The film opens with George W. Bush, then president of the United States, speaking to the World Affairs Council at the Park Hyatt Philadelphia at the Bellevue, treating the crowd to his customary platitudes about the war he started on false pretenses. Bush invites the crowd to question him, and a woman asks about the total Iraqi death toll since the American invasion, including civilians. After giving the woman a number with a casualness that flirts with smugness, Bush cracks a joke that sticks in the throat, saying that if he doesn’t like a question he will make up another one. In this case, Dubya isn’t lying: When the truth doesn’t suit him, he follows other means.

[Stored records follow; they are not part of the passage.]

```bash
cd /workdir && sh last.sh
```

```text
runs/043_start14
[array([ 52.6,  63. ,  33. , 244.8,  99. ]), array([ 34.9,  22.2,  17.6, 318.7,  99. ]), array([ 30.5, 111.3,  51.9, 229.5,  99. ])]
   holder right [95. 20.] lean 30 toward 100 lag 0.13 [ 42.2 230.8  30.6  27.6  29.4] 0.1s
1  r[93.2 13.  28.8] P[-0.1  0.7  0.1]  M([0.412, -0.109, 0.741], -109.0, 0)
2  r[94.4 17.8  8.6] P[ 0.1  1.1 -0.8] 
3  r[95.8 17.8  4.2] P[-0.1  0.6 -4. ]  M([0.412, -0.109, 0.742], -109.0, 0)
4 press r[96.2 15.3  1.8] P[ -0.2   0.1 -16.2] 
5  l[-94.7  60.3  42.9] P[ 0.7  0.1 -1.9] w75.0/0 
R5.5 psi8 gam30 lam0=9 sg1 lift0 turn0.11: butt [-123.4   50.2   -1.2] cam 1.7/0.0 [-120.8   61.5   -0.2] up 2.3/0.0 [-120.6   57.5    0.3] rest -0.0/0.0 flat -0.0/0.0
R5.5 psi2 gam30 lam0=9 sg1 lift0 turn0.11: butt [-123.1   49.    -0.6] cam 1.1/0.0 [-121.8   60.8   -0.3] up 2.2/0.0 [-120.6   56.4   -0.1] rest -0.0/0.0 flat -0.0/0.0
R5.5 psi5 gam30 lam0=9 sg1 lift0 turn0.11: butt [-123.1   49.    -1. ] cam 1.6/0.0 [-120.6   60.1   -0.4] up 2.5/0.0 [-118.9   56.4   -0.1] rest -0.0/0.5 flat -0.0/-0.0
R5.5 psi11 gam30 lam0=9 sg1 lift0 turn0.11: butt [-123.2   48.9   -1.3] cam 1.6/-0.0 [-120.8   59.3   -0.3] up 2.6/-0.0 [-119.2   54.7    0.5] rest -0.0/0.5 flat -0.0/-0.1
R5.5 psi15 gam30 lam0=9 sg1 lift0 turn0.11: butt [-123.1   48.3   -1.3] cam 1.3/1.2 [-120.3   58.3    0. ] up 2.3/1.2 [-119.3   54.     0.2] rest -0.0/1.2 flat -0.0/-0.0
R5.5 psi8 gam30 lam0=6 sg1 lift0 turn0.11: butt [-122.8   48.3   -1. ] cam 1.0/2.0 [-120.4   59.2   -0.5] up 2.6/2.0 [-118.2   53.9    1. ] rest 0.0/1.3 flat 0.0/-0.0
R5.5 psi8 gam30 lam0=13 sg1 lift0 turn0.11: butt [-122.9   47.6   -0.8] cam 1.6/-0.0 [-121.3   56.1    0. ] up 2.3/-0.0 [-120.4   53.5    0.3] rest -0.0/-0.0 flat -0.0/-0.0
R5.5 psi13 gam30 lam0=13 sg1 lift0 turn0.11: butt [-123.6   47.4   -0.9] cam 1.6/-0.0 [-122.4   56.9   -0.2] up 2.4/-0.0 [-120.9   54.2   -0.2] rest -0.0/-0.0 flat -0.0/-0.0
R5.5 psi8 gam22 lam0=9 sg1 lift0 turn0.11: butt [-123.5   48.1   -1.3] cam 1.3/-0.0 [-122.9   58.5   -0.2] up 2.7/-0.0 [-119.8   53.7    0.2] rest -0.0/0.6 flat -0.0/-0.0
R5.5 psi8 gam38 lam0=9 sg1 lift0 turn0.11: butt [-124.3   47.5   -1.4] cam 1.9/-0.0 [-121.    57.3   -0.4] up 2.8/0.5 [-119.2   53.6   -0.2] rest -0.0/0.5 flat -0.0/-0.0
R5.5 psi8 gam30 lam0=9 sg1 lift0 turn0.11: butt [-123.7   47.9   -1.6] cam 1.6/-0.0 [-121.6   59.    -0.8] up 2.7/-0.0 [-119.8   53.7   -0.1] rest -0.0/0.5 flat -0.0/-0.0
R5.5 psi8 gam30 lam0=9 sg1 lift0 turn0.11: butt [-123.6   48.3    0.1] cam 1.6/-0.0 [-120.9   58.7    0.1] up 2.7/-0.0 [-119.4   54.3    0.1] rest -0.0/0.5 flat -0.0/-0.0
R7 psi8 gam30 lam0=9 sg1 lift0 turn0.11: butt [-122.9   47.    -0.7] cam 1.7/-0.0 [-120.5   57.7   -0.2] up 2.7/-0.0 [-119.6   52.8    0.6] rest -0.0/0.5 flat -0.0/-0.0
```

But Bush also plants a seed with these statements that will come to undermine the legacy of his presidency. Inspired to check the veracity of Bush’s numbers, Time correspondent Tim McGirk helps to unearth the killings at Haditha.

Bush’s conference isn’t incidental to House Two, which uses the investigation of the Haditha massacre, the longest and most expensive conducted in military history, as a synecdoche of the Iraq War. Filming the documentary over a series of years, Epstein was granted startlingly intimate access to the inner workings of the Marine Corp., most memorably NCIS agents Michael Maloney and Tom Brady, who are themselves Marines. Epstein resists emotional melodrama, honoring the severity of the crime by dramatizing it soberly and matter-of-factly. House Two is an incredible feat of fusing investigative reportage with the visceral mechanics of a mystery thriller, offering information at a dizzying and prodigious clip and painting a portrait of lucidity as a high and endangered form of humanity.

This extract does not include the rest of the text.